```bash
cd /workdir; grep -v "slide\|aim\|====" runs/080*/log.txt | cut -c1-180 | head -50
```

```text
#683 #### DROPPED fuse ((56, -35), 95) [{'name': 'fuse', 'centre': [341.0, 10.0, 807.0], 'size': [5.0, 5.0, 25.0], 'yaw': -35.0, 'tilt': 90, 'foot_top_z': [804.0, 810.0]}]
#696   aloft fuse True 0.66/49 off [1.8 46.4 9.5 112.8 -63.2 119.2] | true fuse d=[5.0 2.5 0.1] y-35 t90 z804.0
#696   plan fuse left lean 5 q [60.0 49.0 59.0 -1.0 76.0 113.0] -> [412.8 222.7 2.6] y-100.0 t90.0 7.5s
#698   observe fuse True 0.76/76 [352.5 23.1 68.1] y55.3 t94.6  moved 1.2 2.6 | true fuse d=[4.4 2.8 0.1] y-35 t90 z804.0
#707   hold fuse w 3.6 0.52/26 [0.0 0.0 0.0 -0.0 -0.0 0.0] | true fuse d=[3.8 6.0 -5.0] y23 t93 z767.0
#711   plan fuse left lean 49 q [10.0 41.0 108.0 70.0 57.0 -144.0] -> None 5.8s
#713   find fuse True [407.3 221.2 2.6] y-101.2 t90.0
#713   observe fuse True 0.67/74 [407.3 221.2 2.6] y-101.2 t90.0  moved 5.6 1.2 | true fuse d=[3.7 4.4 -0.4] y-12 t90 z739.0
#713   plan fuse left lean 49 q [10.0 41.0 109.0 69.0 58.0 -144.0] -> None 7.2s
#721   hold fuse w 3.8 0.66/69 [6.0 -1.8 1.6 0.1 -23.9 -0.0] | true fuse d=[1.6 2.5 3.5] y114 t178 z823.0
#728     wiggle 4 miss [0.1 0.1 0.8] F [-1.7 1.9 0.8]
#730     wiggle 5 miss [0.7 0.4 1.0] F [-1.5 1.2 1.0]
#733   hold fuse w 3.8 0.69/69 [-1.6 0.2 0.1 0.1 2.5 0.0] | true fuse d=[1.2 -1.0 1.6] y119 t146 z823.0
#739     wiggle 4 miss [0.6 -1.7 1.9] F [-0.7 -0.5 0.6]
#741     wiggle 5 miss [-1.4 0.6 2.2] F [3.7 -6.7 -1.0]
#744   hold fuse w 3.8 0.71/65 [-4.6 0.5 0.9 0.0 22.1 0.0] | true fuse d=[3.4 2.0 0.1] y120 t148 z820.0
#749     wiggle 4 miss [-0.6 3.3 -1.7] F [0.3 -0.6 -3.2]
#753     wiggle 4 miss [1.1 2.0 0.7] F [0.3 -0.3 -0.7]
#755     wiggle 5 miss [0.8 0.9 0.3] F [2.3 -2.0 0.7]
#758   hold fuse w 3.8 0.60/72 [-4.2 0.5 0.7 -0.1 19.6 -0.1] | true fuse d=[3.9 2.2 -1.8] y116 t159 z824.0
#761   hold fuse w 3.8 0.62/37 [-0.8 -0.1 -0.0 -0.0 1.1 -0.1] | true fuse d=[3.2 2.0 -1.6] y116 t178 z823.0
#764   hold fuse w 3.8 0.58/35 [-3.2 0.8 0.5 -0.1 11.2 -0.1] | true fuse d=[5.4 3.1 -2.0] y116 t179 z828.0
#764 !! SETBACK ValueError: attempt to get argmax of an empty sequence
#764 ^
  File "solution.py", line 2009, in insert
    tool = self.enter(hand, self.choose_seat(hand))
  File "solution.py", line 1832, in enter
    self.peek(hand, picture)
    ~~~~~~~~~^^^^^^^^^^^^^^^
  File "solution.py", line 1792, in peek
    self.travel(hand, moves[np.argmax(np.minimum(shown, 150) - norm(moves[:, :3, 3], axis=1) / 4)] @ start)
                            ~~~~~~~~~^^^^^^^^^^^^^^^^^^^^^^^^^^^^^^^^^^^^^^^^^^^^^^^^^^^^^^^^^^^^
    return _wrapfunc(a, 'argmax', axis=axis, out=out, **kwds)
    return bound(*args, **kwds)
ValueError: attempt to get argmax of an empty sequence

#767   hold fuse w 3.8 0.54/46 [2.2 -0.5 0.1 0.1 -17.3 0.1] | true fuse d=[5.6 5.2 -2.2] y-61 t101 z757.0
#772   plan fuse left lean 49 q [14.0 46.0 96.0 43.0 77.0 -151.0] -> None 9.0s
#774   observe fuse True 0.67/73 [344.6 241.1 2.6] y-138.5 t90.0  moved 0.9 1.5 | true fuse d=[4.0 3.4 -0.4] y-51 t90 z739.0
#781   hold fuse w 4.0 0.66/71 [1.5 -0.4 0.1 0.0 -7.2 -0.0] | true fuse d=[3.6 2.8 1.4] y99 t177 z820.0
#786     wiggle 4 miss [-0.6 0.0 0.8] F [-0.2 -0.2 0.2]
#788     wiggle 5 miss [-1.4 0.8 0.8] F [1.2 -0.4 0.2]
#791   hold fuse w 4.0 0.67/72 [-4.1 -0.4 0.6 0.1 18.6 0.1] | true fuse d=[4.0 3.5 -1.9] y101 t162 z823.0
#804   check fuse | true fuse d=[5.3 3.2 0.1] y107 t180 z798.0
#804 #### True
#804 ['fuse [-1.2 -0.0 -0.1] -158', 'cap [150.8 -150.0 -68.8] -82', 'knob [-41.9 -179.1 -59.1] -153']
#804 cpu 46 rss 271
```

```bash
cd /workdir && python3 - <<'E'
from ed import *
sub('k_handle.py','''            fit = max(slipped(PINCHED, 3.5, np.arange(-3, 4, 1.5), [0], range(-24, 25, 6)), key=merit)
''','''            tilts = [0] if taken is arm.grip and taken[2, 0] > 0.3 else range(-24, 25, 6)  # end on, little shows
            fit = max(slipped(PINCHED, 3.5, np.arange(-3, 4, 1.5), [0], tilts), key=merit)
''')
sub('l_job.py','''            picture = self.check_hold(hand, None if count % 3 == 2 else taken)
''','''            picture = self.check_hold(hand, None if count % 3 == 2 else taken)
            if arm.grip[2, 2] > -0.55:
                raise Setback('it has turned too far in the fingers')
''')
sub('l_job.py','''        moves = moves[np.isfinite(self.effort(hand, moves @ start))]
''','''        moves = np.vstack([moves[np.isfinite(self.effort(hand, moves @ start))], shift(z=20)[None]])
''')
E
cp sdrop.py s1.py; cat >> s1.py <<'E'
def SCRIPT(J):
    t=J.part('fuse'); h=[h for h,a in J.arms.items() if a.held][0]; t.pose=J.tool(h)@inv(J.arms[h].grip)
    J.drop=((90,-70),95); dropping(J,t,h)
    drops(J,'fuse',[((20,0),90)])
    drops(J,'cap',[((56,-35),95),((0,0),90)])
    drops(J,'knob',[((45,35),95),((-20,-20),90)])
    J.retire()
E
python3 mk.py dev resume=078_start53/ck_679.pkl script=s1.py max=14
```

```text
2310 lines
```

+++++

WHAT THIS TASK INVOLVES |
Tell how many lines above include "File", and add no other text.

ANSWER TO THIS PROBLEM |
3